Keep the clone indoors, but expose it to the sun for a day or two before planting, because after living indoors for its entire life, it will need to adapt to the outside light. You can plant your clone in the ground – which allows the plant’s roots to grow larger – or in a pot. It doesn’t matter what size jar you get, as long as it’s big enough to accommodate the clone. Either way, you’ll need to transfer it to a larger container once it starts growing.

There is no answer to how often you should water your plant, as it depends on the weather in the area and how much sunlight (or lack thereof) it receives in a day. But you should water it at least once a week – just make sure not to overdo it.

“Proper watering is crucial,” Saupe says. “The most common mistake new gardeners make is overwatering. Patience is an important quality in a cannabis grower.” A typical garden cycle lasts about five months, making plants that started in June ready to harvest in November.Another way to know when it’s time to harvest is when at least 70 percent of the pistils – the white ones hairs on the buds – has darkened Some varieties may make it more difficult to tell when the time is right, different varieties may look different at harvest Best to post photos of buds ready to harvest online and Grow Weed Easy (growweedeasy.com) is a good source for that.

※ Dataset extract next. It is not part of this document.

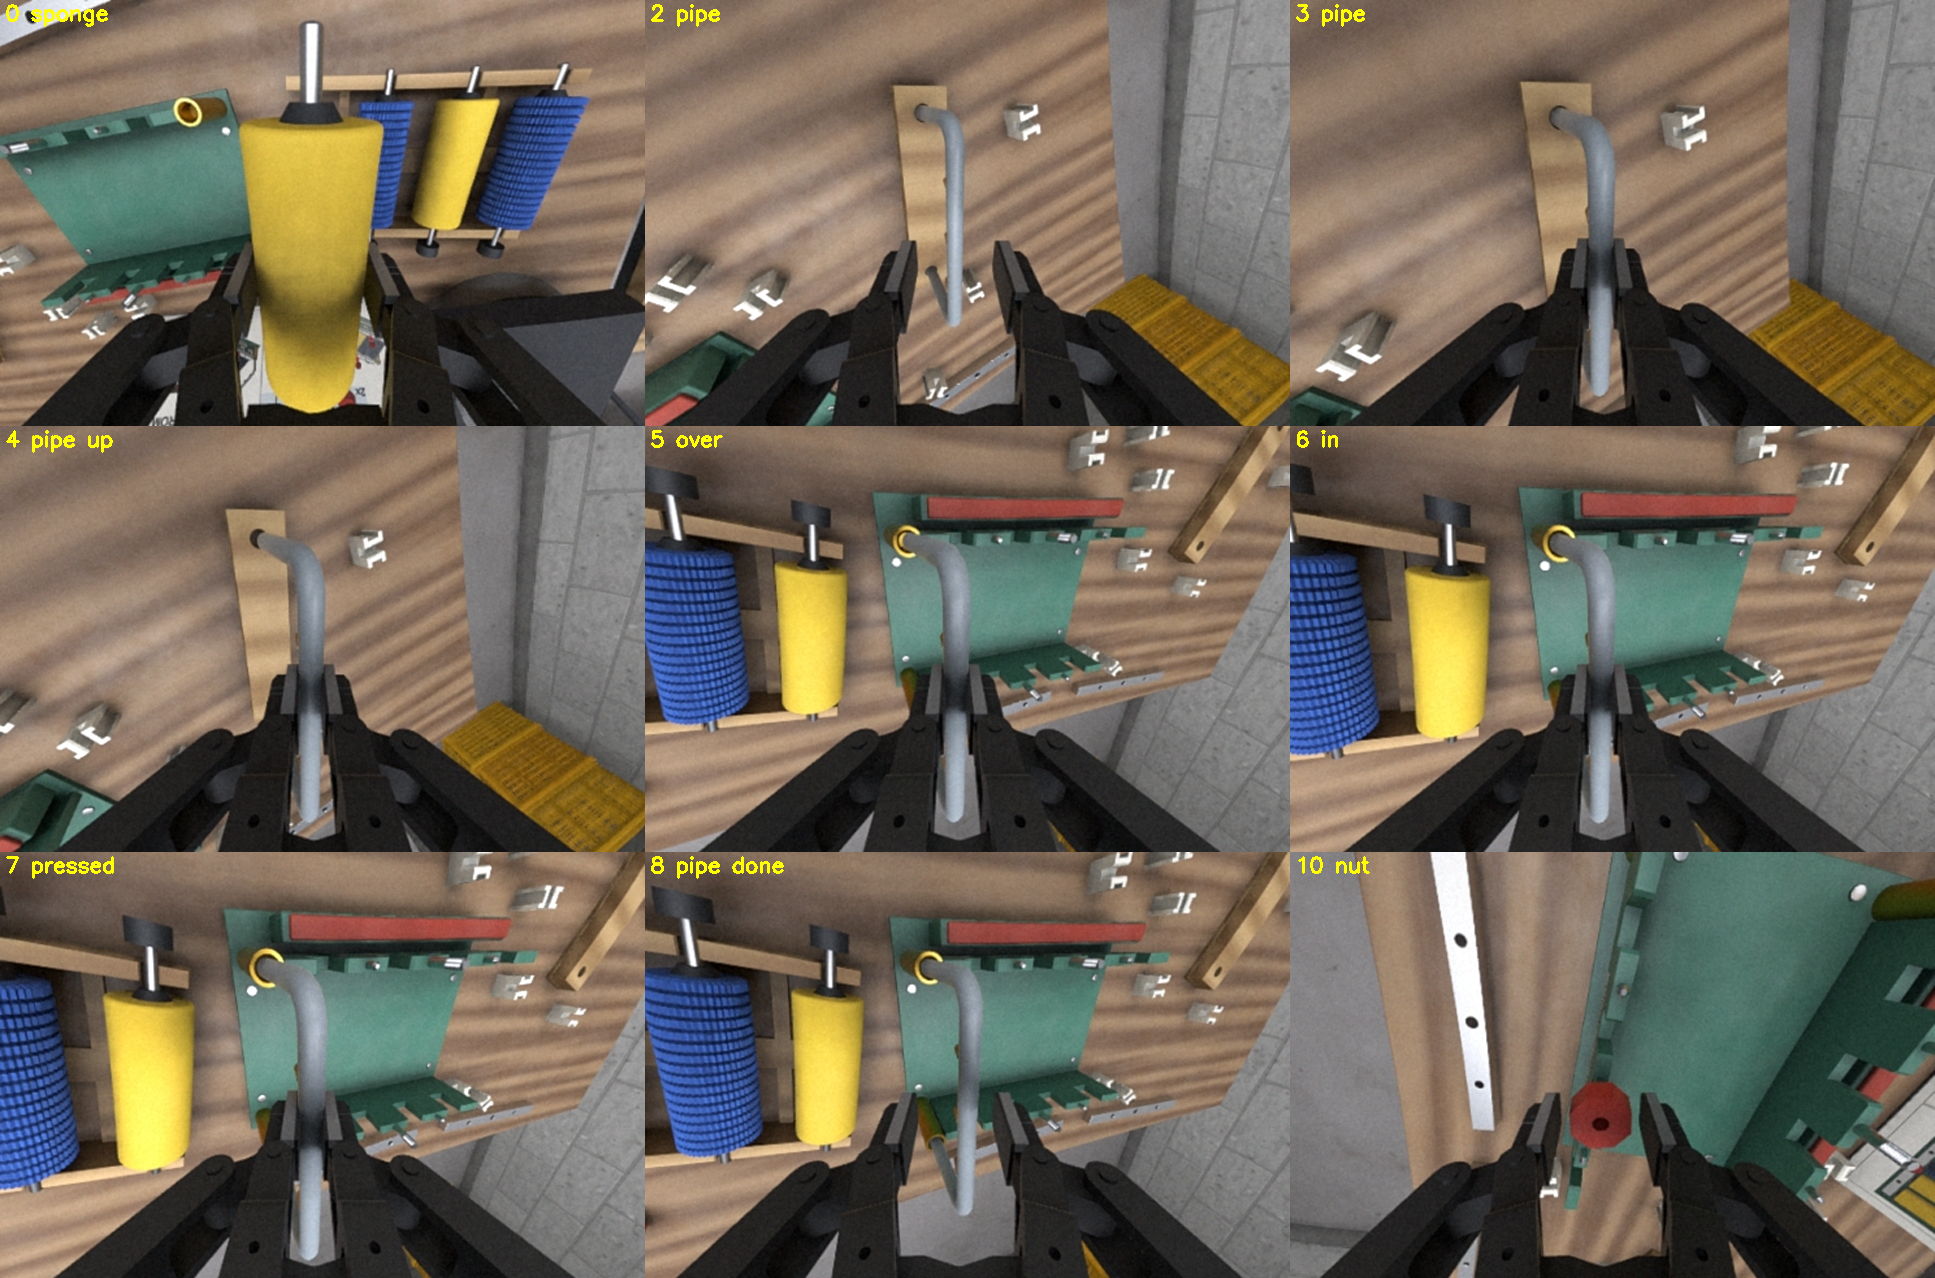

To harvest, simply cut the branches. Dry them indoors for one to two weeks, which many people do by nailing a heavy rope between the inside of a doorway and clipping it to it. When the buds have dried, cut them off the branches with garden shears. Trimming is an art, just like a good haircut, and it’s a good idea to refer to pictures online before trying it out for yourself.

The buds should be kept in airtight containers in a cool, dark place and will keep for up to two years without significant loss of vigor.

And while smoking your weed is always an option, there are endless possibilities for the creatives, such as cooking and baking or turning it into high-quality hash.